I think all of the above
is quite correct. Here is more on Pizzigati´s idea:
PIZZIGATI: Of
course we’re a long way politically from a situation like that. But you
can visualize a society where we’d have a 100 percent top marginal tax
rate, and we’d set up a system where that top tax rate went into effect
at some multiple of the minimum wage. For instance, that 25 times the
minimum wage becomes the point at which this 100 percent marginal top
income tax rate goes into effect. That would be a very easy way of
putting in a maximum wage. In fact, Franklin Roosevelt proposed a 100
percent top marginal tax rate back in 1942. We have historical
precedent. Something like this is doable. I think it should start to
enter our political conversation, and there are steps we can take in
the interim that could move us in that direction.
I completely
agree. Here
is the last bit that I quote from this fine article:
ENGLER: You mentioned
before that, historically, limits on top wages were achieved
through progressive income taxes. How do you see a maximum wage as
being distinct from just high taxes on the rich?
PIZZIGATI: In the middle of
the twentieth century in the United States—as well as in major countries in
western Europe—we had very
high top marginal tax rates. For the 20 years after World War Two, the
top marginal tax rate hovered around 90 percent. It was 91 percent
throughout the Eisenhower years in the 1950s. This redistribution
through the tax code worked wonders. In the quarter century after the
war, the real incomes of average working people more than doubled.
There was very little of an increase at the top over that time.
Yes, but as I said: I do
not consider the differences between wages and incomes as very relevant.
And this is a very strongly recommended article.
Note
[1] I
have
now been
saying since
the
end of 2015 that
xs4all.nl is systematically
ruining my site by NOT updating it within a few seconds,
as it did between 1996 and 2015, but by updating it between
two to seven days later, that is, if I am lucky.
They
have
claimed that my site was wrongly named in html: A lie.

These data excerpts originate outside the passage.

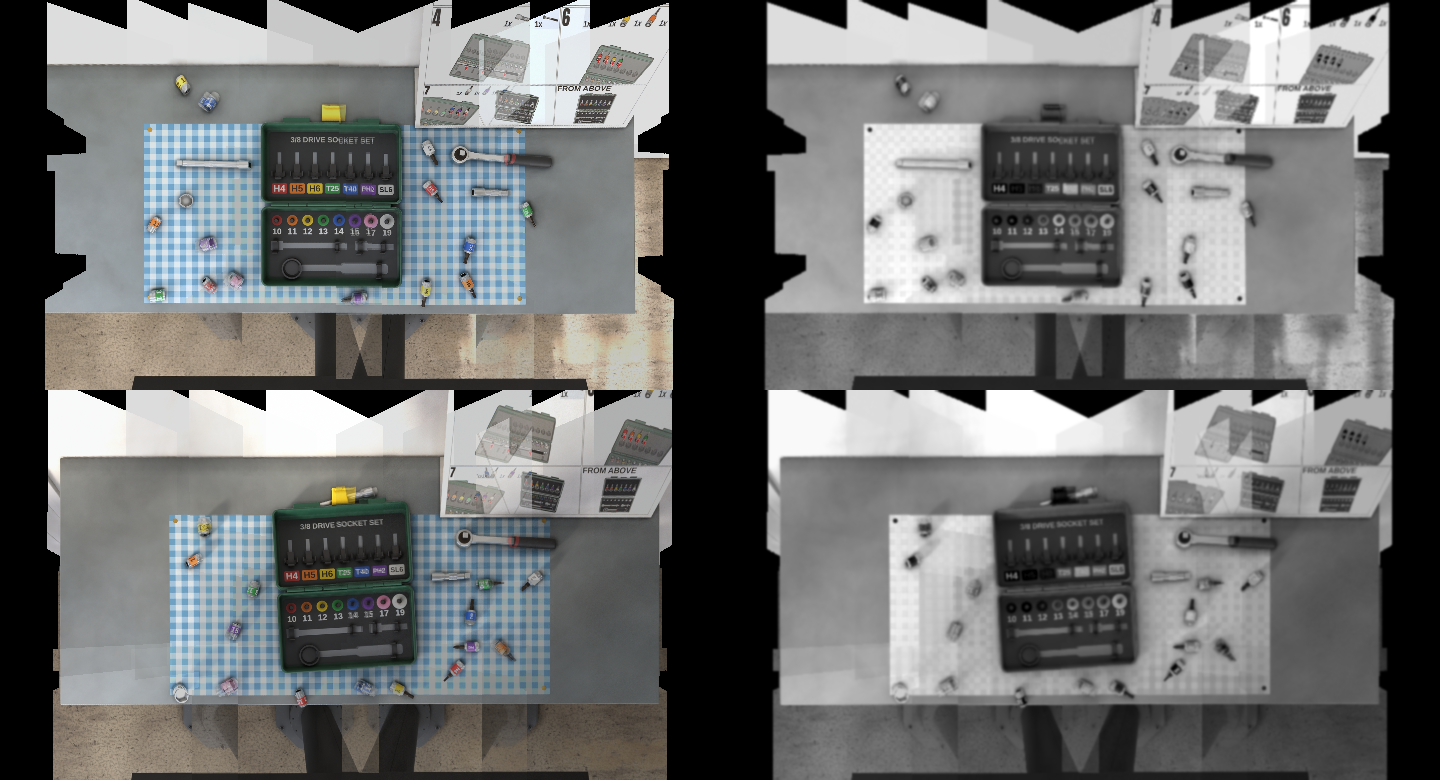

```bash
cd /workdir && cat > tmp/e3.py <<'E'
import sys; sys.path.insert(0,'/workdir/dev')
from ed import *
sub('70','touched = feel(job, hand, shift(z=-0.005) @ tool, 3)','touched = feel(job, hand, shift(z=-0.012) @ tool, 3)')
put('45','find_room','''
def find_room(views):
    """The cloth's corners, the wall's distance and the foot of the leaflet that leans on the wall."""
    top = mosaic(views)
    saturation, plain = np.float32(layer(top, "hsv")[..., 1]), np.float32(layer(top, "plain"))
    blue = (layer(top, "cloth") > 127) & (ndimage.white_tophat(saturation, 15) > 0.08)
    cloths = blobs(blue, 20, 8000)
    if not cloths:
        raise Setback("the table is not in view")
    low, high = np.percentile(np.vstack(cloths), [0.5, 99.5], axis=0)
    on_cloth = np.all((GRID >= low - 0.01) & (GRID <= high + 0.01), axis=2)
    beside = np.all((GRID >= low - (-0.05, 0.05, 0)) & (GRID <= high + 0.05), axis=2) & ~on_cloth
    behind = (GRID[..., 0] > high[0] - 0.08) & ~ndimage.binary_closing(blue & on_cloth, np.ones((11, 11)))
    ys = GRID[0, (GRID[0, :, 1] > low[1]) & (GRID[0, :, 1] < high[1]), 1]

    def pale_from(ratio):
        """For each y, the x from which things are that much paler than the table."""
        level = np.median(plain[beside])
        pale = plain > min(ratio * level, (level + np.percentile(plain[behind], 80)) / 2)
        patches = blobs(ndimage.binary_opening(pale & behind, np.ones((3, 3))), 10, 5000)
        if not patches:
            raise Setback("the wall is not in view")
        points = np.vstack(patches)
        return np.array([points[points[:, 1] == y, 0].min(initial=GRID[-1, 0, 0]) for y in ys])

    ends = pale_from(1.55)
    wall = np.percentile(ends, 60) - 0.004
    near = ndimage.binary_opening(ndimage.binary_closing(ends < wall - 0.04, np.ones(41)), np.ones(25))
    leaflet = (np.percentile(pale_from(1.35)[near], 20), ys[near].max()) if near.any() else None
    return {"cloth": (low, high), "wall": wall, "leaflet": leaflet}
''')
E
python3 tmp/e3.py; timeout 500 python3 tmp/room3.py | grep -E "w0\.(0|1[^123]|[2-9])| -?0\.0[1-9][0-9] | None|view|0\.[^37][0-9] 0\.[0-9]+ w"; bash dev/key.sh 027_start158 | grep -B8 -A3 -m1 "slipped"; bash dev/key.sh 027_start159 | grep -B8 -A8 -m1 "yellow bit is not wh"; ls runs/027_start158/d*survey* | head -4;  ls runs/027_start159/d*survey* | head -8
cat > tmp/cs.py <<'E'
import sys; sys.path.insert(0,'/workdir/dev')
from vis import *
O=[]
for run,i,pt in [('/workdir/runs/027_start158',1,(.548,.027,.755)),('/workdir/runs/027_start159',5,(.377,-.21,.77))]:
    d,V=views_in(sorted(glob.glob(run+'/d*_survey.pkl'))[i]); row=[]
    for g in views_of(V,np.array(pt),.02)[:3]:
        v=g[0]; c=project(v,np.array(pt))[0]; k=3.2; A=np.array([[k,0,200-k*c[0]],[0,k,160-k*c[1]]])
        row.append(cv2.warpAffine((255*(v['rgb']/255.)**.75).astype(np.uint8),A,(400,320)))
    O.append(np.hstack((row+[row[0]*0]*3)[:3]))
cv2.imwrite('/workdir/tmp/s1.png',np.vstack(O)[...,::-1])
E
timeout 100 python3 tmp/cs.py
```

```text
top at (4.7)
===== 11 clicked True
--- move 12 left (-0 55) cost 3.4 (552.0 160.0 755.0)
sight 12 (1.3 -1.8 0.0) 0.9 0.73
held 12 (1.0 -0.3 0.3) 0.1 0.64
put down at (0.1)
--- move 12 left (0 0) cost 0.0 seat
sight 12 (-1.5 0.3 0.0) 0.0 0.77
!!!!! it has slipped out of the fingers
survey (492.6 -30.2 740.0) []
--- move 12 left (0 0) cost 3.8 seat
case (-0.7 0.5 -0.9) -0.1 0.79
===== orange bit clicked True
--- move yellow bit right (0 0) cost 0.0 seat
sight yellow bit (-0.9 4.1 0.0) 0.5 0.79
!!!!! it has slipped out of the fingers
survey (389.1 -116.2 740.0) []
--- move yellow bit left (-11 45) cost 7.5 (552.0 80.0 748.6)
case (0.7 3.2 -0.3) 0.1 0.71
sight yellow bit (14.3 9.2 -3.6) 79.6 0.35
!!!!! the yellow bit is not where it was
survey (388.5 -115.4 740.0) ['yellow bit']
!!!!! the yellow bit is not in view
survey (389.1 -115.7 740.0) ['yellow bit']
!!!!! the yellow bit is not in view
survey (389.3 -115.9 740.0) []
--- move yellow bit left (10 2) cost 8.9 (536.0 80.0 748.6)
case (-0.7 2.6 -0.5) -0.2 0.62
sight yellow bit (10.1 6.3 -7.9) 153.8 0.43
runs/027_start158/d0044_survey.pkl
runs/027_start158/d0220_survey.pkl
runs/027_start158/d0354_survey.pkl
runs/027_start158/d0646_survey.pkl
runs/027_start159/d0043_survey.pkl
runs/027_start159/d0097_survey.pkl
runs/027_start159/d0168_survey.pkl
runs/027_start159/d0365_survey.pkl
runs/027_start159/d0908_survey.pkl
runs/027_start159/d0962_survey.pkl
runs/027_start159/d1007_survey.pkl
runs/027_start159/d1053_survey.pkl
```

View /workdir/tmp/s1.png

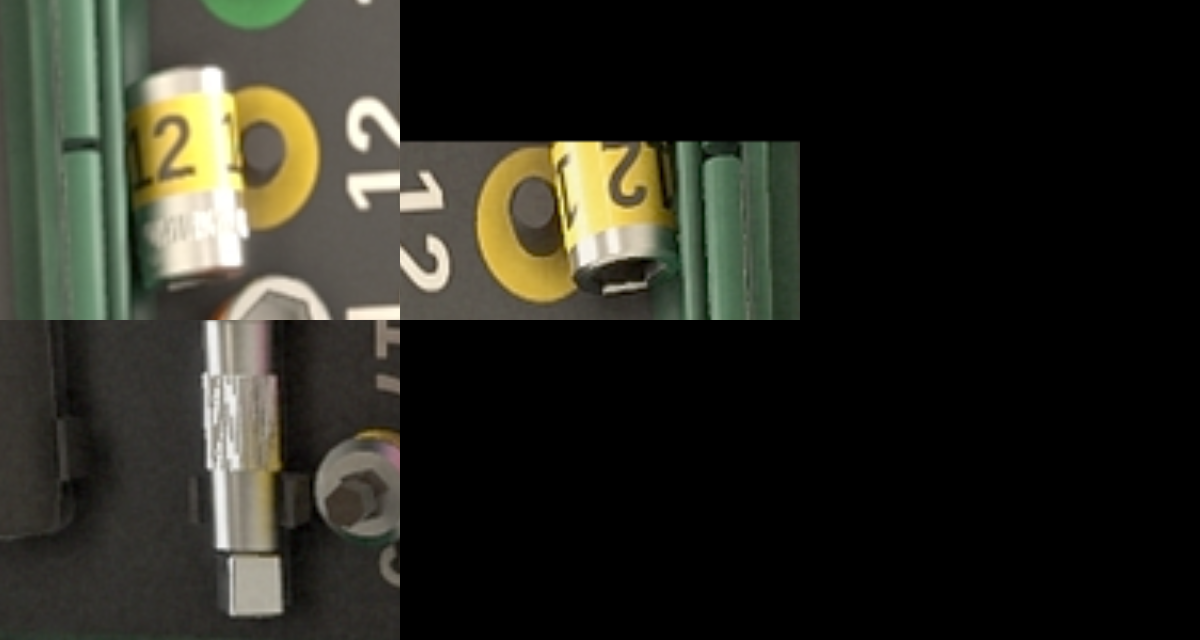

They have claimed that my operating system was out of date: A lie.
And
they
just don't care for my site, my interests, my values or my
ideas. They have behaved now for 2 years
as if they are the
eagerly willing instruments of the US's secret services, which I
will
from now on suppose they are (for truth is dead in Holland).
The
only
two reasons I remain with xs4all is that my site has been
there since 1996, and I have no reasons whatsoever to suppose that any
other Dutch provider is any better (!!).